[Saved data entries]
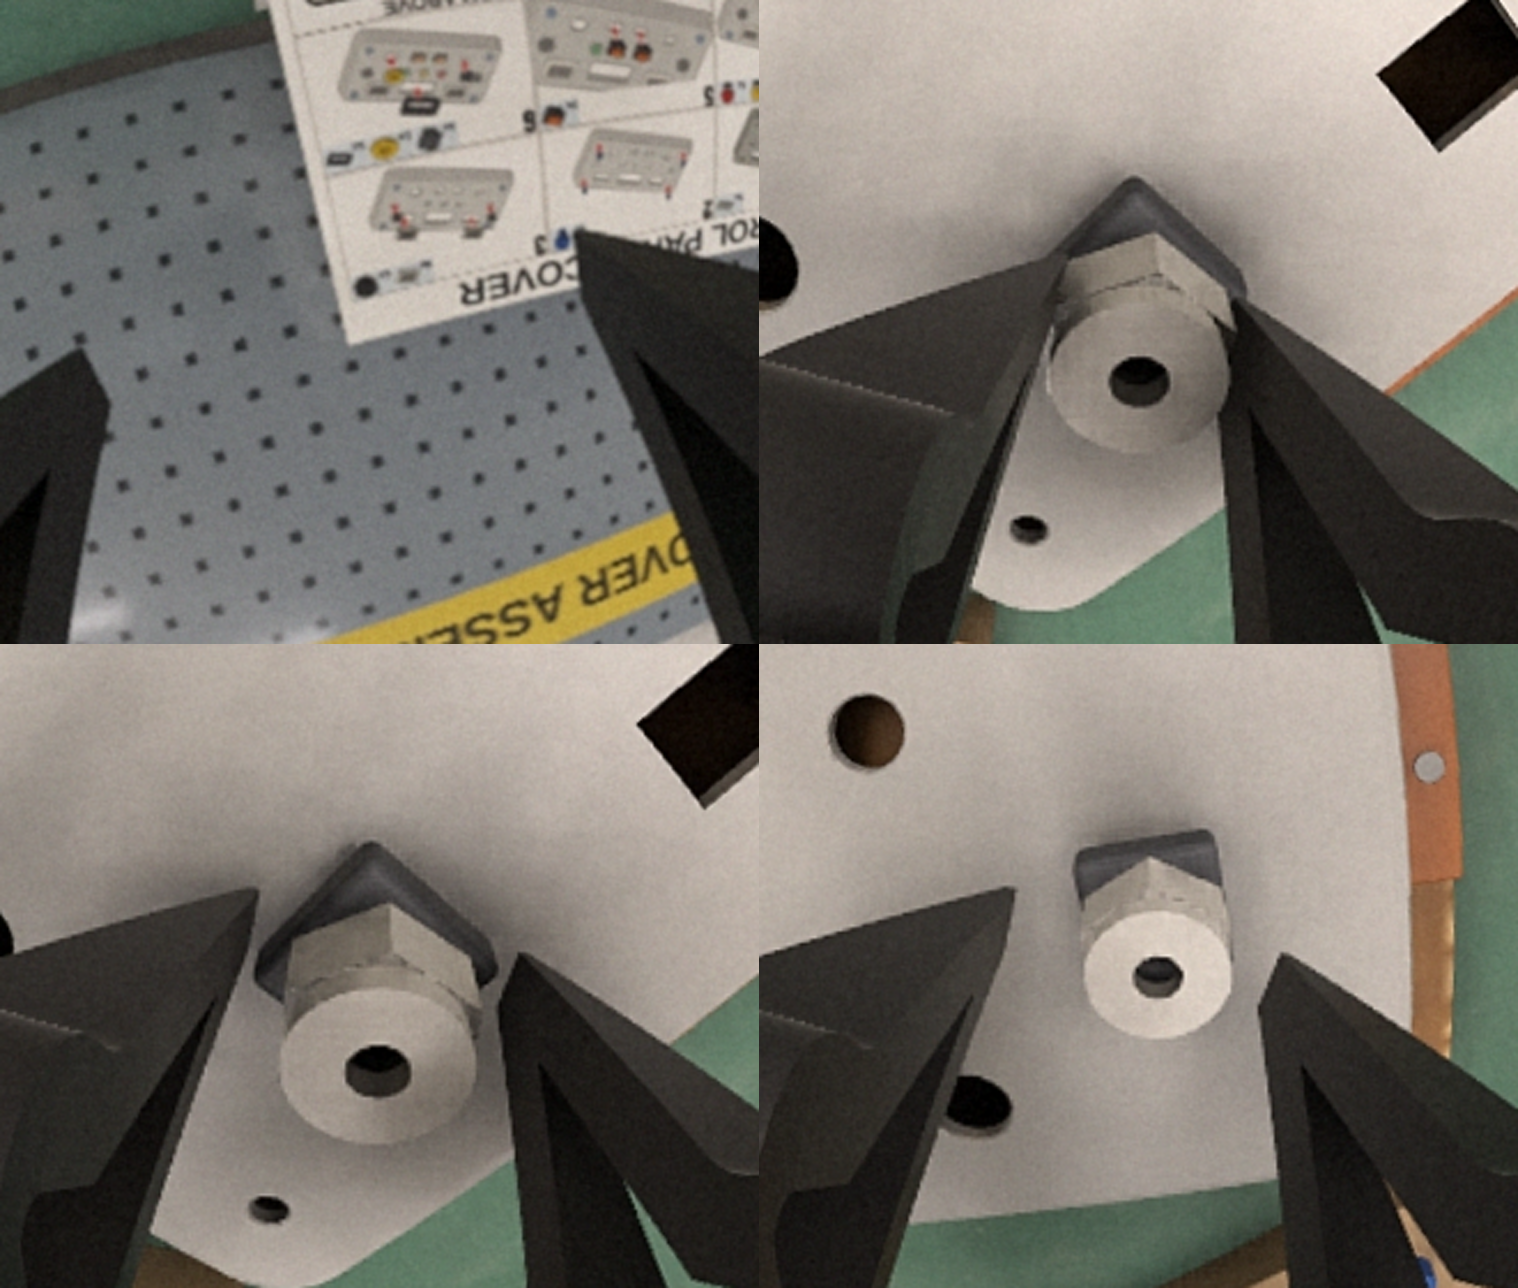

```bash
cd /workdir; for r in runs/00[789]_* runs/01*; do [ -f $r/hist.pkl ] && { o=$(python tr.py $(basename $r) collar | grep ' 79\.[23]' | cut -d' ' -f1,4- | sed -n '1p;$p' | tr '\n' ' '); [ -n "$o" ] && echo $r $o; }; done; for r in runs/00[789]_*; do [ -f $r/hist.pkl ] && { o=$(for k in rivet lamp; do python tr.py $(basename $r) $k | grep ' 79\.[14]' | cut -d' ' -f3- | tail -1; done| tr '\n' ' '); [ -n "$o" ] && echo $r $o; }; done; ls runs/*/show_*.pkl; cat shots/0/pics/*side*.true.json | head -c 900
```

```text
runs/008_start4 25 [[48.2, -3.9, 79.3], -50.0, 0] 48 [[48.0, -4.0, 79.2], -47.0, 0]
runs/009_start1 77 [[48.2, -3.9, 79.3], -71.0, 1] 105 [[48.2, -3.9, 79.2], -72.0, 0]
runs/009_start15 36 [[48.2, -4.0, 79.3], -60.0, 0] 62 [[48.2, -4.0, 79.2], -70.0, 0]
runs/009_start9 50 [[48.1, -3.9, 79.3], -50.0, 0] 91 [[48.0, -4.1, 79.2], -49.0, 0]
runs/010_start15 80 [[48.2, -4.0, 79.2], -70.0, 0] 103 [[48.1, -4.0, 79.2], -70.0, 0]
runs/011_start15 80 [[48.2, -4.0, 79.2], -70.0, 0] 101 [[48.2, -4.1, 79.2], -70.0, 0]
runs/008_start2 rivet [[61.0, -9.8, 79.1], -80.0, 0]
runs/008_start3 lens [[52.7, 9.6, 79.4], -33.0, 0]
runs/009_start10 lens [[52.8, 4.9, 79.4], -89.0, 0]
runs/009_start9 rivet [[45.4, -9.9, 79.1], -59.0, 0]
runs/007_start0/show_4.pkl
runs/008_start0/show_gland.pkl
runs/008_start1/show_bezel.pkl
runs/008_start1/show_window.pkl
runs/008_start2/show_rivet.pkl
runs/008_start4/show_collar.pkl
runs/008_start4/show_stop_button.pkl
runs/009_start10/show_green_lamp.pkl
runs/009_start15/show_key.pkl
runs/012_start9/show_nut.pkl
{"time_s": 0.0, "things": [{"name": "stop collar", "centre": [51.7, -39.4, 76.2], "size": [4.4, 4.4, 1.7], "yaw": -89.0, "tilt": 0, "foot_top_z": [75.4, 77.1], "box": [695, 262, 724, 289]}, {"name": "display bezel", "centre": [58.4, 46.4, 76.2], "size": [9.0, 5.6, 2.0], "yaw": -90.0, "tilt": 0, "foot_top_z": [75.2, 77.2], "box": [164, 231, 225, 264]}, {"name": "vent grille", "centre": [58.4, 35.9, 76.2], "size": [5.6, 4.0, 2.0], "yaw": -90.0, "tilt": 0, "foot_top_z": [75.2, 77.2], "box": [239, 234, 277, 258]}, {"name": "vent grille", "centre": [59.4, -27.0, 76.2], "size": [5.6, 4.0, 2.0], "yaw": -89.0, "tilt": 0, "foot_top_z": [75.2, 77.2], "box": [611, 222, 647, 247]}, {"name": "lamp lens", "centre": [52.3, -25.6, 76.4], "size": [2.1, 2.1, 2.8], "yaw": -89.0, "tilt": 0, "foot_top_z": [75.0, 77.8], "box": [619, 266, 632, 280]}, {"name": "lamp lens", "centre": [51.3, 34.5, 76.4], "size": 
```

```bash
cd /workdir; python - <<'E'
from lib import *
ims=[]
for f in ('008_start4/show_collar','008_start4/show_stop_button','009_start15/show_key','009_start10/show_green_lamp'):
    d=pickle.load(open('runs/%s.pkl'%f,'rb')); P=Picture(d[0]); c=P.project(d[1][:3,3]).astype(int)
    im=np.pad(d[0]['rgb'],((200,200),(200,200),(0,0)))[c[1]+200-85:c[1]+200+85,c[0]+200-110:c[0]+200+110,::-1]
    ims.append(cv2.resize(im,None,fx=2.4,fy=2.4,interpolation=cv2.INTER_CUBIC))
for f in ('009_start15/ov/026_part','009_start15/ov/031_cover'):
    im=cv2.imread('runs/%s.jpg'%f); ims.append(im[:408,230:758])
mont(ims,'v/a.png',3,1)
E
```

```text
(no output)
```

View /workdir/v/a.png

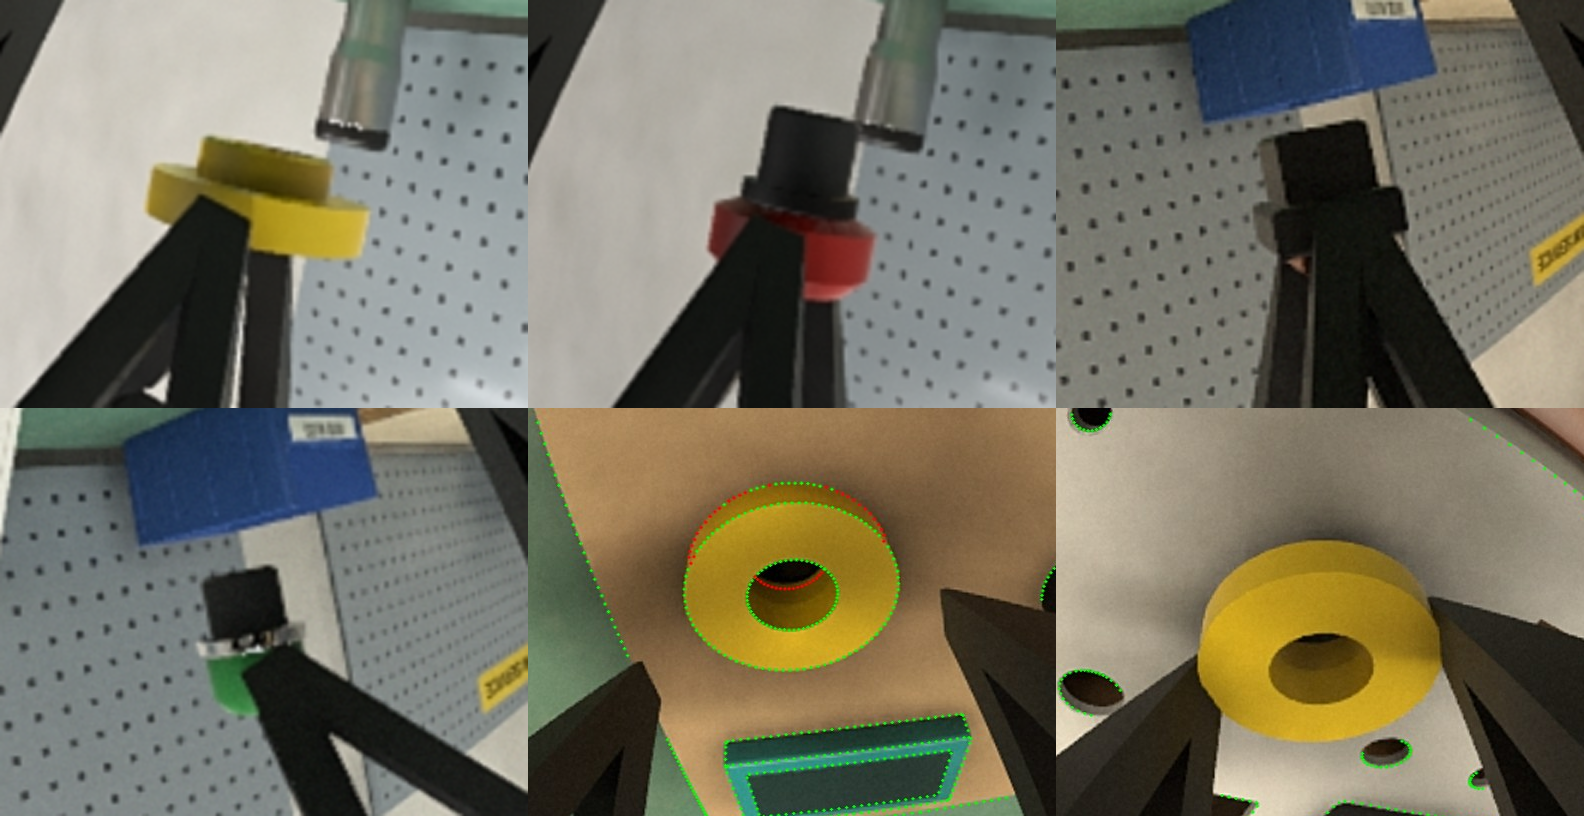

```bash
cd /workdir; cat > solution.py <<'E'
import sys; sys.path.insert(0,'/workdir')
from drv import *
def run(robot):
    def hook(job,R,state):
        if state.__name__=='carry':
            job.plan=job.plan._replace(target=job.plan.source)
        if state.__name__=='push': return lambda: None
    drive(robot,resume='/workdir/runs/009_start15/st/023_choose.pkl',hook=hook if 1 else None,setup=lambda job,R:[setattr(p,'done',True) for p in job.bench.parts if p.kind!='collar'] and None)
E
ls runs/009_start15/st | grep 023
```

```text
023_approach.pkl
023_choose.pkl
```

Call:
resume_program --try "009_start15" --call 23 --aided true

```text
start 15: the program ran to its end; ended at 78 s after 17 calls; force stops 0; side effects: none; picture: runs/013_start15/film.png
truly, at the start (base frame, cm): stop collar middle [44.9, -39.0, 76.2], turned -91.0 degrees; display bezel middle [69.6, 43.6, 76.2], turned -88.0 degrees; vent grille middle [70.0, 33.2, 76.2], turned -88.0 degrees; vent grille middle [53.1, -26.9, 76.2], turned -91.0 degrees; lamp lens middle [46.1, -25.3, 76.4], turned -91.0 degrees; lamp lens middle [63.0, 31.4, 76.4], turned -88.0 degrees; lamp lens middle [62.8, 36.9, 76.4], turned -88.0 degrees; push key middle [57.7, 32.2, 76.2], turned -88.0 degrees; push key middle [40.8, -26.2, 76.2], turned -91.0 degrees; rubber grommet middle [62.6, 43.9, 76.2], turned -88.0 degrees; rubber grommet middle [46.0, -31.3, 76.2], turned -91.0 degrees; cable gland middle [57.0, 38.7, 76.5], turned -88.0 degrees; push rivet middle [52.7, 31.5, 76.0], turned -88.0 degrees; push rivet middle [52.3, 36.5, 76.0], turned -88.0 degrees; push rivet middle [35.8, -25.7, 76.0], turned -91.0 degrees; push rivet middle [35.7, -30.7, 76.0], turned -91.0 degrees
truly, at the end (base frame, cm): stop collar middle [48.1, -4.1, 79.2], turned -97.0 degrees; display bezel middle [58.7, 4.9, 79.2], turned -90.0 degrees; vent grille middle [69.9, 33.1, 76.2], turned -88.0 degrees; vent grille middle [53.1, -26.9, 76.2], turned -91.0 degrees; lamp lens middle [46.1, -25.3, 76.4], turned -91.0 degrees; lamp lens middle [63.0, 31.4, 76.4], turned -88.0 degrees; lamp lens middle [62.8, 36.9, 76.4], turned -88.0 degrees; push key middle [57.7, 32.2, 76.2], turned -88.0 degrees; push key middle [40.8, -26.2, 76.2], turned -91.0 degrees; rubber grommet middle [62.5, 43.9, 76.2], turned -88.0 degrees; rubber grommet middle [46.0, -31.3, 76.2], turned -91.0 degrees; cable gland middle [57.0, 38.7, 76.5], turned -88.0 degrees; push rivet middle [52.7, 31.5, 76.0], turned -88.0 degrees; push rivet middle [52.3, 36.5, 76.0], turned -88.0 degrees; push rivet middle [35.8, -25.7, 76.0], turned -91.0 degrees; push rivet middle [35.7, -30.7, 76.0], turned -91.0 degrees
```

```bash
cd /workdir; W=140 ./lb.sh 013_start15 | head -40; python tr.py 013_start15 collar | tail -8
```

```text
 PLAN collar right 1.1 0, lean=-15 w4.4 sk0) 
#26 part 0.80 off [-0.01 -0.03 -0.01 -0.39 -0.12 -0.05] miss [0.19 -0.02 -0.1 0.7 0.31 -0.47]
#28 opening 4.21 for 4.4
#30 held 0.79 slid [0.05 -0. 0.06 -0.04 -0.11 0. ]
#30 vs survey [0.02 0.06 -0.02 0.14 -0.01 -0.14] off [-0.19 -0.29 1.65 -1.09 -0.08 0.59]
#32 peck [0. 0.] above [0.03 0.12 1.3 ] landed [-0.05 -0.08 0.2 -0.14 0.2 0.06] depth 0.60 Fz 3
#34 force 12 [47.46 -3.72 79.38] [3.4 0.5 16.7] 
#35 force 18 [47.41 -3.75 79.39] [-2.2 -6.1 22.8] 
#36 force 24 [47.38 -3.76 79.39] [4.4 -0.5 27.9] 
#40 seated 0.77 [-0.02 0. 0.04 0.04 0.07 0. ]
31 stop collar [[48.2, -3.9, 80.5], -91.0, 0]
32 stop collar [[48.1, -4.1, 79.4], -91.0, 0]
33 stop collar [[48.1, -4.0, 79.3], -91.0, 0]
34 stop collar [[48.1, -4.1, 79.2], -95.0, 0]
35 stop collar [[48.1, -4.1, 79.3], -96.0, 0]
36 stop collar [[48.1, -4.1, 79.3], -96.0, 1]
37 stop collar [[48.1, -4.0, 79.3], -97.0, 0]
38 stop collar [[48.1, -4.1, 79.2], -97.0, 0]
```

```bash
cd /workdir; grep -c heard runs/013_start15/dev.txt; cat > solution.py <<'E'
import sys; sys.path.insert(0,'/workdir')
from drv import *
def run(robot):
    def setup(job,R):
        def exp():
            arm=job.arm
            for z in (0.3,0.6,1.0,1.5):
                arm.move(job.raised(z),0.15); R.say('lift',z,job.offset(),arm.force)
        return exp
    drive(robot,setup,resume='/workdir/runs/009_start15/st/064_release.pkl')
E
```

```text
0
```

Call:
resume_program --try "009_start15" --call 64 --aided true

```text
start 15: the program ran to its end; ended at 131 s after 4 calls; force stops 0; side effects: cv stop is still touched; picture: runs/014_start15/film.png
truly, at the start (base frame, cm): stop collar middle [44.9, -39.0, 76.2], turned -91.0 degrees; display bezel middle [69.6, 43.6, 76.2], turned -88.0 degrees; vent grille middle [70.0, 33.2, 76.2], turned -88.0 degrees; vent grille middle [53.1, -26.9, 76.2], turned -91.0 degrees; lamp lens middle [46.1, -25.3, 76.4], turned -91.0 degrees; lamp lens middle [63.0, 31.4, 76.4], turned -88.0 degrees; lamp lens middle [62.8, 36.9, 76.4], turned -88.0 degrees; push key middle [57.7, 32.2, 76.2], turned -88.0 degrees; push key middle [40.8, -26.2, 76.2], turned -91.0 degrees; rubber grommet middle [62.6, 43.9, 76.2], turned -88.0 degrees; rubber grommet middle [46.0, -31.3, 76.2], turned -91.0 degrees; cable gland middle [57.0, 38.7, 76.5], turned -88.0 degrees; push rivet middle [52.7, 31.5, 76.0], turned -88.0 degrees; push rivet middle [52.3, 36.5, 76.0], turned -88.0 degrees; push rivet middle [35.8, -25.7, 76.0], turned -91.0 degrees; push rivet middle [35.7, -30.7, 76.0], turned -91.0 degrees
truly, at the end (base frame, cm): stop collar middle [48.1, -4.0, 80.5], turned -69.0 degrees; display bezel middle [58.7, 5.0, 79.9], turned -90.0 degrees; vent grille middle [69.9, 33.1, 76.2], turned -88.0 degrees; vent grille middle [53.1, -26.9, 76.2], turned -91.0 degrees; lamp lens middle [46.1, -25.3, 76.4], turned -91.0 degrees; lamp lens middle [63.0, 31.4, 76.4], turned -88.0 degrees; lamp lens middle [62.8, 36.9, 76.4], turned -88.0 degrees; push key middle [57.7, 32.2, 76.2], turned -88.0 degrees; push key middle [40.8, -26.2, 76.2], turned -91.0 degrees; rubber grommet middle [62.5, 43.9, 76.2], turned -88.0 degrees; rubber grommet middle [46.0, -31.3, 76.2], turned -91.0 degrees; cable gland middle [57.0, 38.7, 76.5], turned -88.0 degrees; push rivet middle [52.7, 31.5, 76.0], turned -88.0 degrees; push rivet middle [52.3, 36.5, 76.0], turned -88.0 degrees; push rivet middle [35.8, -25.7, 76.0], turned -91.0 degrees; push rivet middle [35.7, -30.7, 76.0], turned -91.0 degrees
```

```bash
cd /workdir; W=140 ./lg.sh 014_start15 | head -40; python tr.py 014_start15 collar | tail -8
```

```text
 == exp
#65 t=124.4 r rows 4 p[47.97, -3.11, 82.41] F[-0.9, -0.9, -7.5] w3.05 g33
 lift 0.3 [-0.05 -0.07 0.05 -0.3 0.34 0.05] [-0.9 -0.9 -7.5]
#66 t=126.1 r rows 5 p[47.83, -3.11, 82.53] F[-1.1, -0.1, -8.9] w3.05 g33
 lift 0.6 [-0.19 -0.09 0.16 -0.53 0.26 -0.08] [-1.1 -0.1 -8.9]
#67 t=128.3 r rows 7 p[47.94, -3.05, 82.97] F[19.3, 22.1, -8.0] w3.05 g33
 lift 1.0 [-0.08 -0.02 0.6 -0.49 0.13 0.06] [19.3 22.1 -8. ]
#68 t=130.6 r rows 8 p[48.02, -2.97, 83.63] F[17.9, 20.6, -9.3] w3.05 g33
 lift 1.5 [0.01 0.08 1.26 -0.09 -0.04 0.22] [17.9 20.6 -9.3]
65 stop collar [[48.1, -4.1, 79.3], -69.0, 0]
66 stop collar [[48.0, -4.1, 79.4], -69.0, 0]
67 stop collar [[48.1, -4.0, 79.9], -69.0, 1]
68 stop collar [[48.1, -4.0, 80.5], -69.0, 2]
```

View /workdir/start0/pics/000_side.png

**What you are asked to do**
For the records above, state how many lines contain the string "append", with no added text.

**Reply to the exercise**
2